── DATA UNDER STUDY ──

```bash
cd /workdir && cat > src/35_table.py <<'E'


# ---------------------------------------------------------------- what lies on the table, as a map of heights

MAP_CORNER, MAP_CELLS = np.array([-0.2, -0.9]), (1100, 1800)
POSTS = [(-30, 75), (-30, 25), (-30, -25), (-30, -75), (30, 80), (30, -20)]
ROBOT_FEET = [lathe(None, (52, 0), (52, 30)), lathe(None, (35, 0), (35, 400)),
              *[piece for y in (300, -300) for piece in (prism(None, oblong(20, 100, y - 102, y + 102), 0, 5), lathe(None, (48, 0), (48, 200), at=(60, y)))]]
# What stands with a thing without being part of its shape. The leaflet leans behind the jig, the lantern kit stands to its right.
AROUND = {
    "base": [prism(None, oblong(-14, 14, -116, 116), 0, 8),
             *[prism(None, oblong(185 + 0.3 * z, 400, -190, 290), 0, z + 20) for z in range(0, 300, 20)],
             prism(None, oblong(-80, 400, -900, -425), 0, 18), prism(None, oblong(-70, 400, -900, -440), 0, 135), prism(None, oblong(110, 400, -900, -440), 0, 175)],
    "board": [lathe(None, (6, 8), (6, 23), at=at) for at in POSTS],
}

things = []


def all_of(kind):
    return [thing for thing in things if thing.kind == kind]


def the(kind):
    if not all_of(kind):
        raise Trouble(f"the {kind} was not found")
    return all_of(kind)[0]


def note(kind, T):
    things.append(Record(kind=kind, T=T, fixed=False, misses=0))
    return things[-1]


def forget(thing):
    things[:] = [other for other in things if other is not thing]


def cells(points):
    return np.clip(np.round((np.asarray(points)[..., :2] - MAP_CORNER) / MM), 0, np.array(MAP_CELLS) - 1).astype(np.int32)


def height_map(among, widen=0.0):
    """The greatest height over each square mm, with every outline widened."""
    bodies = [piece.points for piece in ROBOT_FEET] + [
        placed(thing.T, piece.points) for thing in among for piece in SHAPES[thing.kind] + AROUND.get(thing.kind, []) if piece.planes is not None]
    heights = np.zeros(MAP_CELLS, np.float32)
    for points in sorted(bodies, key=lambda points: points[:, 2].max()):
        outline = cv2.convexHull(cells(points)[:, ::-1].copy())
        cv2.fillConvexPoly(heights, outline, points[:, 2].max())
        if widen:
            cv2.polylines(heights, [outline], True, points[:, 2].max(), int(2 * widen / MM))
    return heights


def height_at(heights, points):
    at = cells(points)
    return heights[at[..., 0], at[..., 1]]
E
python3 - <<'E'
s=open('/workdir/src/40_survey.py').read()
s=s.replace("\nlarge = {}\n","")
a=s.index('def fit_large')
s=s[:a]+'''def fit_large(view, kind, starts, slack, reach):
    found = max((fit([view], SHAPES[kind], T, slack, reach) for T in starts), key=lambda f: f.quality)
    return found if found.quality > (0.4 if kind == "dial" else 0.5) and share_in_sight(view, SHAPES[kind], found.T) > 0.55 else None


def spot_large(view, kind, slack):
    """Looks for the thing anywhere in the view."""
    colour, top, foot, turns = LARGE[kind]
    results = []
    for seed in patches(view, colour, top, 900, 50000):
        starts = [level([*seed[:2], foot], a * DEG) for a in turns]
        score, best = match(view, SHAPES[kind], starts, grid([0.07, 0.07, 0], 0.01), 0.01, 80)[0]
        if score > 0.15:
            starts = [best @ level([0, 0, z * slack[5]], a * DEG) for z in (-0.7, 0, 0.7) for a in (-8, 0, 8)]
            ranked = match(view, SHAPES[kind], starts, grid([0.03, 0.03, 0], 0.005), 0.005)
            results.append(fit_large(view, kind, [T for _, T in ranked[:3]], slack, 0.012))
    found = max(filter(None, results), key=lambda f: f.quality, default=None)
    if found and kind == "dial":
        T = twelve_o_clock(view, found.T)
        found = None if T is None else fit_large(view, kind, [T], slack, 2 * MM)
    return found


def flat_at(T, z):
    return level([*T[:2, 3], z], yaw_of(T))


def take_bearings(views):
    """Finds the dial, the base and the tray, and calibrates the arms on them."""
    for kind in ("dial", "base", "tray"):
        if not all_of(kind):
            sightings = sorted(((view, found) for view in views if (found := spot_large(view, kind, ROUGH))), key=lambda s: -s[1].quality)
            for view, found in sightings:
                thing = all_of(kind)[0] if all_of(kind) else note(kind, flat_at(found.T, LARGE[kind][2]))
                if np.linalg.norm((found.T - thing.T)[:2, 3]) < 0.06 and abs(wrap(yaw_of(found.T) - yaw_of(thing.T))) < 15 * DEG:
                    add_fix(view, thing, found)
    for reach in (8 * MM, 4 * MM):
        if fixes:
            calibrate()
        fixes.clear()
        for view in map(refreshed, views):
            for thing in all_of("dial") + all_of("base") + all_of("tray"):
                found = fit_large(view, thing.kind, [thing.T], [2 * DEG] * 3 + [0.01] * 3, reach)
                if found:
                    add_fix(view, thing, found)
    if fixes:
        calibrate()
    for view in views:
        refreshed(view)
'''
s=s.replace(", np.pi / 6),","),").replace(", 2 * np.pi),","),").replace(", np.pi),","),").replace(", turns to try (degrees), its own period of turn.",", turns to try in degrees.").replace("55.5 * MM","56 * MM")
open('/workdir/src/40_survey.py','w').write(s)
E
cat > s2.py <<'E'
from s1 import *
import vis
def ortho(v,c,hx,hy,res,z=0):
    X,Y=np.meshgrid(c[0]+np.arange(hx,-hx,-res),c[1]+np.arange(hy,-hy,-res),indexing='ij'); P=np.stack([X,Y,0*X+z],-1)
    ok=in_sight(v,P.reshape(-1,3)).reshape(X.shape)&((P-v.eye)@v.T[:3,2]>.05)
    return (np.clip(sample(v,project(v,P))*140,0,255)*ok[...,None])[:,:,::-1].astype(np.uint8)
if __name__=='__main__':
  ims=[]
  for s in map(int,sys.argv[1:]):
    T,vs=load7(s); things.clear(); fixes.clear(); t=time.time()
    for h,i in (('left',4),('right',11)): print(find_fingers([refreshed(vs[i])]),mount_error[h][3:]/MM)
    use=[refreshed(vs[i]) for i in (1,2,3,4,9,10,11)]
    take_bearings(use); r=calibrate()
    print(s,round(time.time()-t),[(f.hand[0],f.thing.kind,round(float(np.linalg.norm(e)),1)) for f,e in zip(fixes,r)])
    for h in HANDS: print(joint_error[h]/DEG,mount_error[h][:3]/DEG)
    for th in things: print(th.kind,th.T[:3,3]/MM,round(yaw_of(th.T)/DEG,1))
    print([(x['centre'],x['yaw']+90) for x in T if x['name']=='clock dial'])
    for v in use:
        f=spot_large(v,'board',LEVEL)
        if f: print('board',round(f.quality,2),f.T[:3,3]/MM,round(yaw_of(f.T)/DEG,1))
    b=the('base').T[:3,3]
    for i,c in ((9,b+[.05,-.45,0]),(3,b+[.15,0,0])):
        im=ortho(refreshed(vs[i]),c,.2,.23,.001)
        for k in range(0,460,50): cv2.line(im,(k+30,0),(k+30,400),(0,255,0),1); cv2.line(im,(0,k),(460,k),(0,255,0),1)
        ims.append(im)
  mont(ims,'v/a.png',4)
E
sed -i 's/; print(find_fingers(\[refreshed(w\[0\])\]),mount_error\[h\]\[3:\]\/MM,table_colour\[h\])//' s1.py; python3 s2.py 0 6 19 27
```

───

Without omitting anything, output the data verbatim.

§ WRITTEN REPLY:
```bash
cd /workdir && cat > src/35_table.py <<'E'


# ---------------------------------------------------------------- what lies on the table, as a map of heights

MAP_CORNER, MAP_CELLS = np.array([-0.2, -0.9]), (1100, 1800)
POSTS = [(-30, 75), (-30, 25), (-30, -25), (-30, -75), (30, 80), (30, -20)]
ROBOT_FEET = [lathe(None, (52, 0), (52, 30)), lathe(None, (35, 0), (35, 400)),
              *[piece for y in (300, -300) for piece in (prism(None, oblong(20, 100, y - 102, y + 102), 0, 5), lathe(None, (48, 0), (48, 200), at=(60, y)))]]
# What stands with a thing without being part of its shape. The leaflet leans behind the jig, the lantern kit stands to its right.
AROUND = {
    "base": [prism(None, oblong(-14, 14, -116, 116), 0, 8),
             *[prism(None, oblong(185 + 0.3 * z, 400, -190, 290), 0, z + 20) for z in range(0, 300, 20)],
             prism(None, oblong(-80, 400, -900, -425), 0, 18), prism(None, oblong(-70, 400, -900, -440), 0, 135), prism(None, oblong(110, 400, -900, -440), 0, 175)],
    "board": [lathe(None, (6, 8), (6, 23), at=at) for at in POSTS],
}

things = []


def all_of(kind):
    return [thing for thing in things if thing.kind == kind]


def the(kind):
    if not all_of(kind):
        raise Trouble(f"the {kind} was not found")
    return all_of(kind)[0]


def note(kind, T):
    things.append(Record(kind=kind, T=T, fixed=False, misses=0))
    return things[-1]


def forget(thing):
    things[:] = [other for other in things if other is not thing]


def cells(points):
    return np.clip(np.round((np.asarray(points)[..., :2] - MAP_CORNER) / MM), 0, np.array(MAP_CELLS) - 1).astype(np.int32)


def height_map(among, widen=0.0):
    """The greatest height over each square mm, with every outline widened."""
    bodies = [piece.points for piece in ROBOT_FEET] + [
        placed(thing.T, piece.points) for thing in among for piece in SHAPES[thing.kind] + AROUND.get(thing.kind, []) if piece.planes is not None]
    heights = np.zeros(MAP_CELLS, np.float32)
    for points in sorted(bodies, key=lambda points: points[:, 2].max()):
        outline = cv2.convexHull(cells(points)[:, ::-1].copy())
        cv2.fillConvexPoly(heights, outline, points[:, 2].max())
        if widen:
            cv2.polylines(heights, [outline], True, points[:, 2].max(), int(2 * widen / MM))
    return heights


def height_at(heights, points):
    at = cells(points)
    return heights[at[..., 0], at[..., 1]]
E
python3 - <<'E'
s=open('/workdir/src/40_survey.py').read()
s=s.replace("\nlarge = {}\n","")
a=s.index('def fit_large')
s=s[:a]+'''def fit_large(view, kind, starts, slack, reach):
    found = max((fit([view], SHAPES[kind], T, slack, reach) for T in starts), key=lambda f: f.quality)
    return found if found.quality > (0.4 if kind == "dial" else 0.5) and share_in_sight(view, SHAPES[kind], found.T) > 0.55 else None


def spot_large(view, kind, slack):
    """Looks for the thing anywhere in the view."""
    colour, top, foot, turns = LARGE[kind]
    results = []
    for seed in patches(view, colour, top, 900, 50000):
        starts = [level([*seed[:2], foot], a * DEG) for a in turns]
        score, best = match(view, SHAPES[kind], starts, grid([0.07, 0.07, 0], 0.01), 0.01, 80)[0]
        if score > 0.15:
            starts = [best @ level([0, 0, z * slack[5]], a * DEG) for z in (-0.7, 0, 0.7) for a in (-8, 0, 8)]
            ranked = match(view, SHAPES[kind], starts, grid([0.03, 0.03, 0], 0.005), 0.005)
            results.append(fit_large(view, kind, [T for _, T in ranked[:3]], slack, 0.012))
    found = max(filter(None, results), key=lambda f: f.quality, default=None)
    if found and kind == "dial":
        T = twelve_o_clock(view, found.T)
        found = None if T is None else fit_large(view, kind, [T], slack, 2 * MM)
    return found


def flat_at(T, z):
    return level([*T[:2, 3], z], yaw_of(T))


def take_bearings(views):
    """Finds the dial, the base and the tray, and calibrates the arms on them."""
    for kind in ("dial", "base", "tray"):
        if not all_of(kind):
            sightings = sorted(((view, found) for view in views if (found := spot_large(view, kind, ROUGH))), key=lambda s: -s[1].quality)
            for view, found in sightings:
                thing = all_of(kind)[0] if all_of(kind) else note(kind, flat_at(found.T, LARGE[kind][2]))
                if np.linalg.norm((found.T - thing.T)[:2, 3]) < 0.06 and abs(wrap(yaw_of(found.T) - yaw_of(thing.T))) < 15 * DEG:
                    add_fix(view, thing, found)
    for reach in (8 * MM, 4 * MM):
        if fixes:
            calibrate()
        fixes.clear()
        for view in map(refreshed, views):
            for thing in all_of("dial") + all_of("base") + all_of("tray"):
                found = fit_large(view, thing.kind, [thing.T], [2 * DEG] * 3 + [0.01] * 3, reach)
                if found:
                    add_fix(view, thing, found)
    if fixes:
        calibrate()
    for view in views:
        refreshed(view)
'''
s=s.replace(", np.pi / 6),","),").replace(", 2 * np.pi),","),").replace(", np.pi),","),").replace(", turns to try (degrees), its own period of turn.",", turns to try in degrees.").replace("55.5 * MM","56 * MM")
open('/workdir/src/40_survey.py','w').write(s)
E
cat > s2.py <<'E'
from s1 import *
import vis
def ortho(v,c,hx,hy,res,z=0):
    X,Y=np.meshgrid(c[0]+np.arange(hx,-hx,-res),c[1]+np.arange(hy,-hy,-res),indexing='ij'); P=np.stack([X,Y,0*X+z],-1)
    ok=in_sight(v,P.reshape(-1,3)).reshape(X.shape)&((P-v.eye)@v.T[:3,2]>.05)
    return (np.clip(sample(v,project(v,P))*140,0,255)*ok[...,None])[:,:,::-1].astype(np.uint8)
if __name__=='__main__':
  ims=[]
  for s in map(int,sys.argv[1:]):
    T,vs=load7(s); things.clear(); fixes.clear(); t=time.time()
    for h,i in (('left',4),('right',11)): print(find_fingers([refreshed(vs[i])]),mount_error[h][3:]/MM)
    use=[refreshed(vs[i]) for i in (1,2,3,4,9,10,11)]
    take_bearings(use); r=calibrate()
    print(s,round(time.time()-t),[(f.hand[0],f.thing.kind,round(float(np.linalg.norm(e)),1)) for f,e in zip(fixes,r)])
    for h in HANDS: print(joint_error[h]/DEG,mount_error[h][:3]/DEG)
    for th in things: print(th.kind,th.T[:3,3]/MM,round(yaw_of(th.T)/DEG,1))
    print([(x['centre'],x['yaw']+90) for x in T if x['name']=='clock dial'])
    for v in use:
        f=spot_large(v,'board',LEVEL)
        if f: print('board',round(f.quality,2),f.T[:3,3]/MM,round(yaw_of(f.T)/DEG,1))
    b=the('base').T[:3,3]
    for i,c in ((9,b+[.05,-.45,0]),(3,b+[.15,0,0])):
        im=ortho(refreshed(vs[i]),c,.2,.23,.001)
        for k in range(0,460,50): cv2.line(im,(k+30,0),(k+30,400),(0,255,0),1); cv2.line(im,(0,k),(460,k),(0,255,0),1)
        ims.append(im)
  mont(ims,'v/a.png',4)
E
sed -i 's/; print(find_fingers(\[refreshed(w\[0\])\]),mount_error\[h\]\[3:\]\/MM,table_colour\[h\])//' s1.py; python3 s2.py 0 6 19 27
```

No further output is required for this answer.